– Теперь отвечай, – прервал князь Владимир, делая над собой усилие, потому что ему совсем не хотелось слушать этого человека с бледным лицом, – какие дела были у тебя с половчатами?
– Бог свидетель, не у меня! Мой слуга Ахмед у них покупал лошадей! Потом он их, кажется, перепродавал кому-то. Да, я ему не мешал дружить с этими мальчишками и иметь от них какую-то выгоду, потому что он – мой верный слуга! Если бы не он, я уже сто раз был бы мёртв! Но я ведь не знал …
– И ты не догадывался о том, что лошади эти – краденые? – опять перебил Мономах, – разве ты глупец?
– Ахмед меня уверял, что они все – дикие, пойманные арканом в степи! Тебе ведь известно, великий князь, что кочевники, даже ещё маленькие, владеют арканом со сверхъестественным мастерством!
Игуменья Янка закрыла лицо руками. Её властительный брат стиснул кулаки.
– Мне это известно. Говори дальше.
– О, благородный архонт! Я не так давно стал подозревать, что мой глупый раб влюблён в госпожу Евпраксию! И теперь выходит, что я был прав. Этот необузданный человек распалился так, что даже посмел напасть на твоего воина, Даниила, ибо ему показалось, что госпожа Евпраксия благосклонна к этому юноше! Мне же он потом клялся, что, мол, отстаивал госпожу Евпраксию для меня. Я, дурак, поверил ему! Глупец! А два дня назад он исчез. Меня обмануло то, что он отлучался порой и раньше. Но на сей раз вместе с ним исчезли и все его половчата! А вот теперь исчезла и госпожа Евпраксия. О, всемилостивый Господь! Где были мои глаза? И где был мой разум? Разве мне было трудно не допустить всего этого?
Замолчав, патрикий провёл ладонью по лбу. На его щеках отчётливо проступили красные пятна. Все на него смотрели долго и пристально. Сестра князя не отрывала рук от лица.

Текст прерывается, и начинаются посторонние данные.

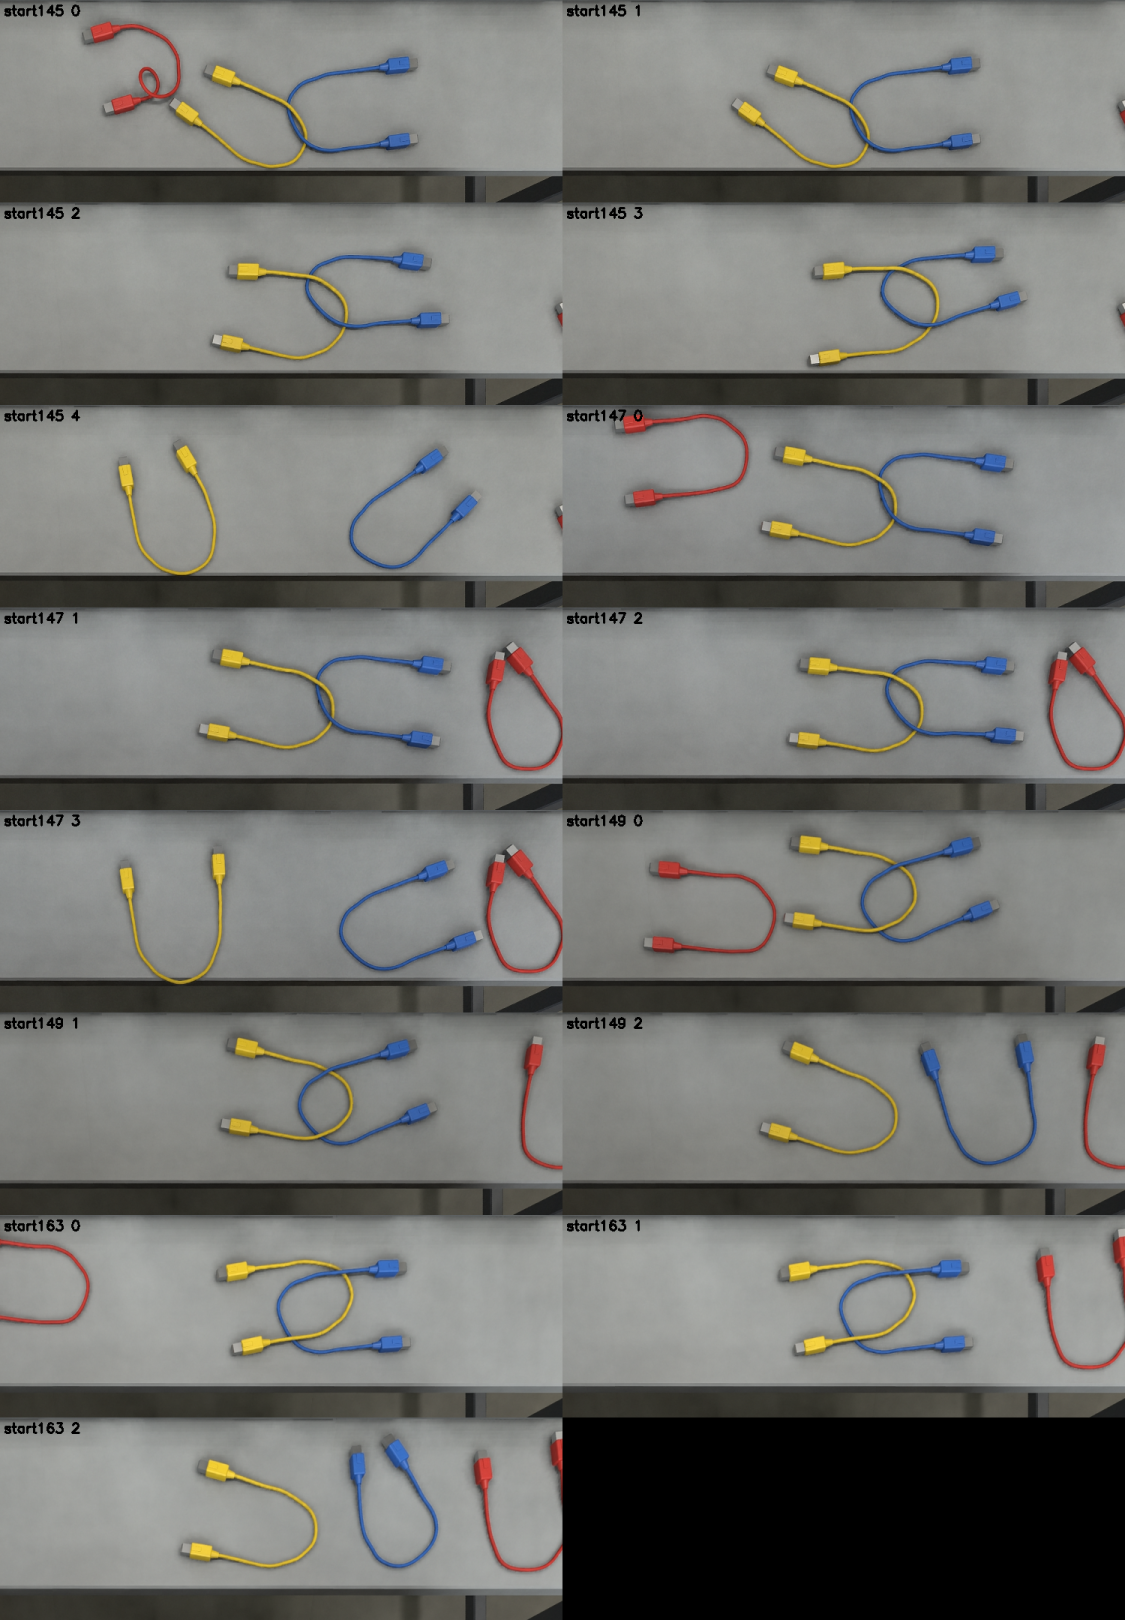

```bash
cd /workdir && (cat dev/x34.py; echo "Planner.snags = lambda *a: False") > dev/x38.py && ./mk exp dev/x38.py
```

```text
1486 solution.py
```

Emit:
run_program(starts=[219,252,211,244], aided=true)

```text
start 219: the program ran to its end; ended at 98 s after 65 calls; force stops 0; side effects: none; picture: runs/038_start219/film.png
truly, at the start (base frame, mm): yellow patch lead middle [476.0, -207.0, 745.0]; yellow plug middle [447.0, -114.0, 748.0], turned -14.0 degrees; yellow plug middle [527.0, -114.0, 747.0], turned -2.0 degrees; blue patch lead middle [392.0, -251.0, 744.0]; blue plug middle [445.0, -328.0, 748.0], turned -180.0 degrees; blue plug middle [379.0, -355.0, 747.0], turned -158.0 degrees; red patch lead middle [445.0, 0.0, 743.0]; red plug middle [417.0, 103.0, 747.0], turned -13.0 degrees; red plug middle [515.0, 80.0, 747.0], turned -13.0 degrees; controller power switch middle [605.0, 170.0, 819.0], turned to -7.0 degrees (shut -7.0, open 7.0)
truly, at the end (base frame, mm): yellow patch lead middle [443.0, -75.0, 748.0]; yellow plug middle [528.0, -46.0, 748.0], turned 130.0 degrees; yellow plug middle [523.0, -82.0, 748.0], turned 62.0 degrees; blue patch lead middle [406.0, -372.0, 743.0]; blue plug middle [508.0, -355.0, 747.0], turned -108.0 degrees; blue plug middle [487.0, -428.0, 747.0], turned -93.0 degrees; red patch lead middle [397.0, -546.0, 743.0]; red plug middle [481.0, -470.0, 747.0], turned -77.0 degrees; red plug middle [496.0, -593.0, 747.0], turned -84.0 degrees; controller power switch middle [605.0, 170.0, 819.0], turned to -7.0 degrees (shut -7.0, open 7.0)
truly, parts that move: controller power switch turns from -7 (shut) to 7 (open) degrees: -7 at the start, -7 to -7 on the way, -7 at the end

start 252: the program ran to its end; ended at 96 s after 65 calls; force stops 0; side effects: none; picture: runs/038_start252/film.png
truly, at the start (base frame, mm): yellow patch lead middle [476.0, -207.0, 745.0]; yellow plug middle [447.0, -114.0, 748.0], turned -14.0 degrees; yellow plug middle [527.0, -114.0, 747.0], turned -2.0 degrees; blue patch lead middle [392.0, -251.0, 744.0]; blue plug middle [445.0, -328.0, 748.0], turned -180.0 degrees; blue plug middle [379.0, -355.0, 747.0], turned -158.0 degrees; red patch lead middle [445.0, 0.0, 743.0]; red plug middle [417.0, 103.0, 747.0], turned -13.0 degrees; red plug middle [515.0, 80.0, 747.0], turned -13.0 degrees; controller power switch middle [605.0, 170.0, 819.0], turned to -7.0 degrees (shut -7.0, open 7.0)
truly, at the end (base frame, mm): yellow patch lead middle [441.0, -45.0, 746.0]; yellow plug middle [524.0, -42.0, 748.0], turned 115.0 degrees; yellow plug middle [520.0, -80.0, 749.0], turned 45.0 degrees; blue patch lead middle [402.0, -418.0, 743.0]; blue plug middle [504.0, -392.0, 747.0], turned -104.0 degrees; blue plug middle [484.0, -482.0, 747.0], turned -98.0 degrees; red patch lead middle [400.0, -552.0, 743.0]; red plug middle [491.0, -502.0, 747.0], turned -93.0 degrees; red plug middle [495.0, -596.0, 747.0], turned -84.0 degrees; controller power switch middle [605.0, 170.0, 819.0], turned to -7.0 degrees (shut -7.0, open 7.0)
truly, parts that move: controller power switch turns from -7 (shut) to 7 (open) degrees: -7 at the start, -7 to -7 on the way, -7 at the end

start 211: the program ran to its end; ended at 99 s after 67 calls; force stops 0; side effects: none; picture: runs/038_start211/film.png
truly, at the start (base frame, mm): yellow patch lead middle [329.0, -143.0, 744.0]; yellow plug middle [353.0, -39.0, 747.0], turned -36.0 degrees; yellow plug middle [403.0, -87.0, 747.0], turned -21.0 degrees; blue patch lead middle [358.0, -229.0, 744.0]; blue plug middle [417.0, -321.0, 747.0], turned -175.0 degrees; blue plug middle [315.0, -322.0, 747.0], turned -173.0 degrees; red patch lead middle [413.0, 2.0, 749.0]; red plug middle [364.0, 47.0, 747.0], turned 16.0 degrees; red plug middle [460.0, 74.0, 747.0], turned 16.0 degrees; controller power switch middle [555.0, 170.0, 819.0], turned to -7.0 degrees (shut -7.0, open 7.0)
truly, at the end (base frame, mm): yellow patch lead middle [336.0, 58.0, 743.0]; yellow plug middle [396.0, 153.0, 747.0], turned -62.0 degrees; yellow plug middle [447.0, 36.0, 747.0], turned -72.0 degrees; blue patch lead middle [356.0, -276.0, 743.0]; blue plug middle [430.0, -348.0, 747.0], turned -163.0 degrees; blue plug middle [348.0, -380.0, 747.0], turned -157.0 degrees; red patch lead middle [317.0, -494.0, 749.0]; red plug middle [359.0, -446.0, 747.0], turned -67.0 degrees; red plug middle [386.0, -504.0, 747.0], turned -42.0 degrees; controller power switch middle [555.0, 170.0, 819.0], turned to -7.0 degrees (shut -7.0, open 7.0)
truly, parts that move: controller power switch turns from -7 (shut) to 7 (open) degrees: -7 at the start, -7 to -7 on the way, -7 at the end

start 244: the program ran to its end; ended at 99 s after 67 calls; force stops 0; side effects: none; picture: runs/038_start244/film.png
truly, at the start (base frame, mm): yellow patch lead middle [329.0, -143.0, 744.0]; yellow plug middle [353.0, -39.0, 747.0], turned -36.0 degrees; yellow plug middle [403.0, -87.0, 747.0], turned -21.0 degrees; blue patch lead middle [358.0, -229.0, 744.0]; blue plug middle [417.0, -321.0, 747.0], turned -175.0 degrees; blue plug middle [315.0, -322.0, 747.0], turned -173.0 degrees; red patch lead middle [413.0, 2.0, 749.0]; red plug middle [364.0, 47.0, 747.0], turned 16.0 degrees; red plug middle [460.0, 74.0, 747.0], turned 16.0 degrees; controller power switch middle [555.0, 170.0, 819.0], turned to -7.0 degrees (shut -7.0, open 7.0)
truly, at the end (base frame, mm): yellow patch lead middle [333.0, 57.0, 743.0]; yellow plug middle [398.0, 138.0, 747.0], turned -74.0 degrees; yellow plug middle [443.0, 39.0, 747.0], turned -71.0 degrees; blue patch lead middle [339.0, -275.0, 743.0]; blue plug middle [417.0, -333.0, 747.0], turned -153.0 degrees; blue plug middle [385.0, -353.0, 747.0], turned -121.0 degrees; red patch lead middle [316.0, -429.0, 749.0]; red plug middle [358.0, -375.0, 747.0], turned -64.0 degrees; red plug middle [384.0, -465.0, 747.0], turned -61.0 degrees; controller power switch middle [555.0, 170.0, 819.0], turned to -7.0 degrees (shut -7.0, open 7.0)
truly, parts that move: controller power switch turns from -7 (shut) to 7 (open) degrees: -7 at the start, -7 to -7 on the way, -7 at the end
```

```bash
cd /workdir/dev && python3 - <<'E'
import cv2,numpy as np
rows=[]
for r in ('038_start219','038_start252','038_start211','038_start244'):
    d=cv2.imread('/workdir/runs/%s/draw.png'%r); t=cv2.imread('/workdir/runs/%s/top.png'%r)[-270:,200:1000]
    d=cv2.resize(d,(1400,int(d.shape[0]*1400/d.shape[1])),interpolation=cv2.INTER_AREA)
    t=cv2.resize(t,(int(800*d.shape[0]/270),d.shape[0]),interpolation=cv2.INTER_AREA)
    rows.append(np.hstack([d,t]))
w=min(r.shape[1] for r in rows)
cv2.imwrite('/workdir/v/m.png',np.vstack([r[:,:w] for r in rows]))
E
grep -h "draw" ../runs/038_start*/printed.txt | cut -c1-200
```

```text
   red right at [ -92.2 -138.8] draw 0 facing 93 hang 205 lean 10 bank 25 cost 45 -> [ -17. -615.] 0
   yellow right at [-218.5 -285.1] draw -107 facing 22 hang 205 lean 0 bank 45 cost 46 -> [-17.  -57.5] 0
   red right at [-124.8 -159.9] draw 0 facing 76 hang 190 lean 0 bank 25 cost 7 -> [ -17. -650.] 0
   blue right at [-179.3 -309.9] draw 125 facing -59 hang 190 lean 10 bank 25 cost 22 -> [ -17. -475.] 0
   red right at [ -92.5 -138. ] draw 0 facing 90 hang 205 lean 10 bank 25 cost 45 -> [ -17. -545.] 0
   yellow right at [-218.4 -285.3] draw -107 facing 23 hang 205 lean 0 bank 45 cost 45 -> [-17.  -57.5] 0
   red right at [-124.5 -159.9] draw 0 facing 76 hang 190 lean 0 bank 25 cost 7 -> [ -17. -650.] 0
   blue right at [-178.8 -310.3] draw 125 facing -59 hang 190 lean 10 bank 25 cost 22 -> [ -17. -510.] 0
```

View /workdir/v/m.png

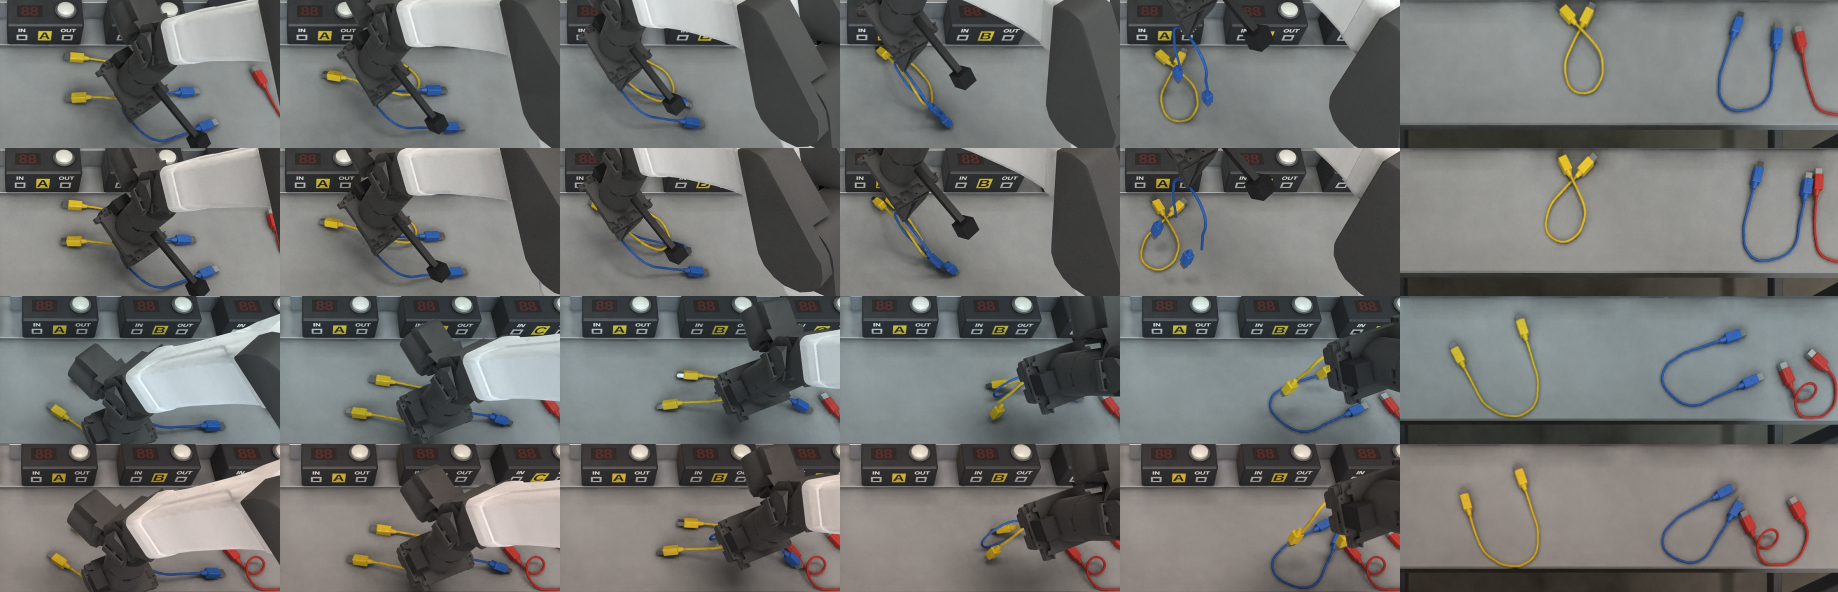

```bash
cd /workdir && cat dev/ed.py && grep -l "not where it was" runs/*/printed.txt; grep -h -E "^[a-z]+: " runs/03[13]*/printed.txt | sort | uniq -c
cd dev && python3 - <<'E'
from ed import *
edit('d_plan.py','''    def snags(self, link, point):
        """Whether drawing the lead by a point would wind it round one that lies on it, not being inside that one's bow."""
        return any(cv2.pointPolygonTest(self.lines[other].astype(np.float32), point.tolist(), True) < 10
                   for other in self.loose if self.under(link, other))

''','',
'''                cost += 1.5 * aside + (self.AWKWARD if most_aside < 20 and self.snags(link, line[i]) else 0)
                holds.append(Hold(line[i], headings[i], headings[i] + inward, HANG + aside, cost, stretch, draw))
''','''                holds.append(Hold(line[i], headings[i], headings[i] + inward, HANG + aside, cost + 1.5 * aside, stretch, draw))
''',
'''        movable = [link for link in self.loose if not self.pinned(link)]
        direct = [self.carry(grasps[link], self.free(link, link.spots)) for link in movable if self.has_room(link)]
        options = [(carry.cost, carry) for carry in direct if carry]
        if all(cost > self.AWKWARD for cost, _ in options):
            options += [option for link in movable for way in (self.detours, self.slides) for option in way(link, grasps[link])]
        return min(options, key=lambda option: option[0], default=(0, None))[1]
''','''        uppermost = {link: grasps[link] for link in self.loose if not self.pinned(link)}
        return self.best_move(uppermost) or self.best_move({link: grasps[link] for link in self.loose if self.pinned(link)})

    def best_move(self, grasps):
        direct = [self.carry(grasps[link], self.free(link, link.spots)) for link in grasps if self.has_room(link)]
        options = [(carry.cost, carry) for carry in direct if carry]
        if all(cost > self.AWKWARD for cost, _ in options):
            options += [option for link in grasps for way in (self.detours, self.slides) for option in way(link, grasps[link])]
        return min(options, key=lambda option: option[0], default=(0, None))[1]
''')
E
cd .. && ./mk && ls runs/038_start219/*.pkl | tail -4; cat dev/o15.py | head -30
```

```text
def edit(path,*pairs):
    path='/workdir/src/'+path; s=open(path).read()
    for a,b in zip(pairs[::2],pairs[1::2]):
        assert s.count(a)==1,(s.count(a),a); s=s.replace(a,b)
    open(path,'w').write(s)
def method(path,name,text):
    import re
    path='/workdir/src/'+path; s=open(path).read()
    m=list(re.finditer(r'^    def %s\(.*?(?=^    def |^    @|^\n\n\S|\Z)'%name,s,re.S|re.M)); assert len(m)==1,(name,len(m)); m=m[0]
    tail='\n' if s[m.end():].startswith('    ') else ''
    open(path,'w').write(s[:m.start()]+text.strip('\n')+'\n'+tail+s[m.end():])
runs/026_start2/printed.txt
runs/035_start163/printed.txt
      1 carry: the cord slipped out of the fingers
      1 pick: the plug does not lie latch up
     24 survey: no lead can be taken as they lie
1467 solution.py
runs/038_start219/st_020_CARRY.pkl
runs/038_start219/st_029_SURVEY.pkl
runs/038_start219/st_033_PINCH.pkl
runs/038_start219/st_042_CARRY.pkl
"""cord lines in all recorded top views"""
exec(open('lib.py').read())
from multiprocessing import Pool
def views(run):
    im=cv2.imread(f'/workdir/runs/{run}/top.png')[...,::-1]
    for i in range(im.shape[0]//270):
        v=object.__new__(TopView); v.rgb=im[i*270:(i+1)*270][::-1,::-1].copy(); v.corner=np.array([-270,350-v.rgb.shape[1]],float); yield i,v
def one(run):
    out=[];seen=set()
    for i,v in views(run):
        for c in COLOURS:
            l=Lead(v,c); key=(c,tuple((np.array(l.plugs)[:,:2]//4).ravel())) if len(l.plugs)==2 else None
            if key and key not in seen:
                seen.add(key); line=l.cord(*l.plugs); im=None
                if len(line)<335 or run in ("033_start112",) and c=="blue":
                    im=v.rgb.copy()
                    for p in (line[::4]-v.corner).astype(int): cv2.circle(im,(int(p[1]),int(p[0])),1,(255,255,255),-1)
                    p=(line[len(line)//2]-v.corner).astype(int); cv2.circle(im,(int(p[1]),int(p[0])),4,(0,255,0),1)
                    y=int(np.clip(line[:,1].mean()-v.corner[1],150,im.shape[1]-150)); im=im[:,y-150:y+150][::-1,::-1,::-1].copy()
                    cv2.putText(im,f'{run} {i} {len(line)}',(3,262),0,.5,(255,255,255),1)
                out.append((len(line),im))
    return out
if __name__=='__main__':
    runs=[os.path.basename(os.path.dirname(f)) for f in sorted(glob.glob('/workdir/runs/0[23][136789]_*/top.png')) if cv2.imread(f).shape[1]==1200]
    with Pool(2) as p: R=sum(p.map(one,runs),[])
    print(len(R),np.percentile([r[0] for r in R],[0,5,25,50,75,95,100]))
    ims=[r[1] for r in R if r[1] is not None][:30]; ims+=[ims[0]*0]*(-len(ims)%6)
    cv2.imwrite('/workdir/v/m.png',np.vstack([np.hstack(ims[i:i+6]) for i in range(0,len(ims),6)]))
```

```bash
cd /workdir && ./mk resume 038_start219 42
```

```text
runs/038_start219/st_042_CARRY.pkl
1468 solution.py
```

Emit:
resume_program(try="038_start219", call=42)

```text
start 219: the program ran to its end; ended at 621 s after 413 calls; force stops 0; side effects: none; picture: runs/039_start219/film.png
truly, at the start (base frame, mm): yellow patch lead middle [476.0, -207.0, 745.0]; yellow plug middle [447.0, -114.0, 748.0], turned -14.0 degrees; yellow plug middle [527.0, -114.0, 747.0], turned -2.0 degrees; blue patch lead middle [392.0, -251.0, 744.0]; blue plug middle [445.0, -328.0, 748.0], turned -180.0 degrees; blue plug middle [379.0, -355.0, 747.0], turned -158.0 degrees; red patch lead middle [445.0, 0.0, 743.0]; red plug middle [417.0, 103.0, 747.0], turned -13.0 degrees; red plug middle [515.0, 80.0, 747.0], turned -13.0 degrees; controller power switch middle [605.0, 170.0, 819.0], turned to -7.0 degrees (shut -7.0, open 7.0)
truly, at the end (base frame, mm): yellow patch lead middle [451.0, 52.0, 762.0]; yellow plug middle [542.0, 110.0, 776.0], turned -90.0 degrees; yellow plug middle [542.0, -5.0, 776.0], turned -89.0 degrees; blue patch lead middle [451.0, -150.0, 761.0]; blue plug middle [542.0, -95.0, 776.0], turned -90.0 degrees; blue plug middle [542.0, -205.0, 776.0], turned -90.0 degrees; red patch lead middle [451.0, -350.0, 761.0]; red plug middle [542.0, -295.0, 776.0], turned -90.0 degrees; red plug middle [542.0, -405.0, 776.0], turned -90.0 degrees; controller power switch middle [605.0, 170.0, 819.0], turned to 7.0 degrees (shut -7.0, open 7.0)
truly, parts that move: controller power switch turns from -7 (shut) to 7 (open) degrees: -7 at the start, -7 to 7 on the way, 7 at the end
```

Но она глядела сквозь пальцы.
– У тебя всё? – поинтересовался князь.
– Да, больше мне сказать нечего, – был ответ с коротким смешком отчаяния, утолить которое, безусловно, могла лишь кровь, – остаётся действовать!
Мономах спокойно кивнул.
– Вот иди и действуй, патрикий. Но только знай, что от твоих действий будет зависеть многое.
Взгляд патрикия состоял только из огня, как и полагается человеку, который идёт на смерть. Низко поклонившись, Михаил вышел.
Игуменья Янка Всеволодовна тотчас опустила руки. Долго молчали. Сняв со свечи нагар, Мономах взглянул на Туку и Чудина.
– Вы что думаете, бояре?
Оба преважно зашевелились, будто проснувшись.
– Всё может быть, – пробормотал Тука. Чудин глубокомысленно подтвердил:
– Господь один знает, что на уме у всех этих нехристей, коих даже и покрестили! Нам, христианам, их разгадать мудрено!
– Я думаю, что он лжёт, – произнесла Янка, – кабы его турчин разгорелся к нашей Евпраксии лютой страстью, он бы её заграбастал сам, своими руками, а не руками какого-то половчонка! Тебе не кажется, братец?
– Возможно, ты и права, – проговорил князь, – а может быть, нет. Ведь такие люди, столкнувшись с увесистым кулаком, становятся осторожными! А у нашего Даниила – очень тяжёлые кулаки. Один лишь Вольга его одолеет в драке!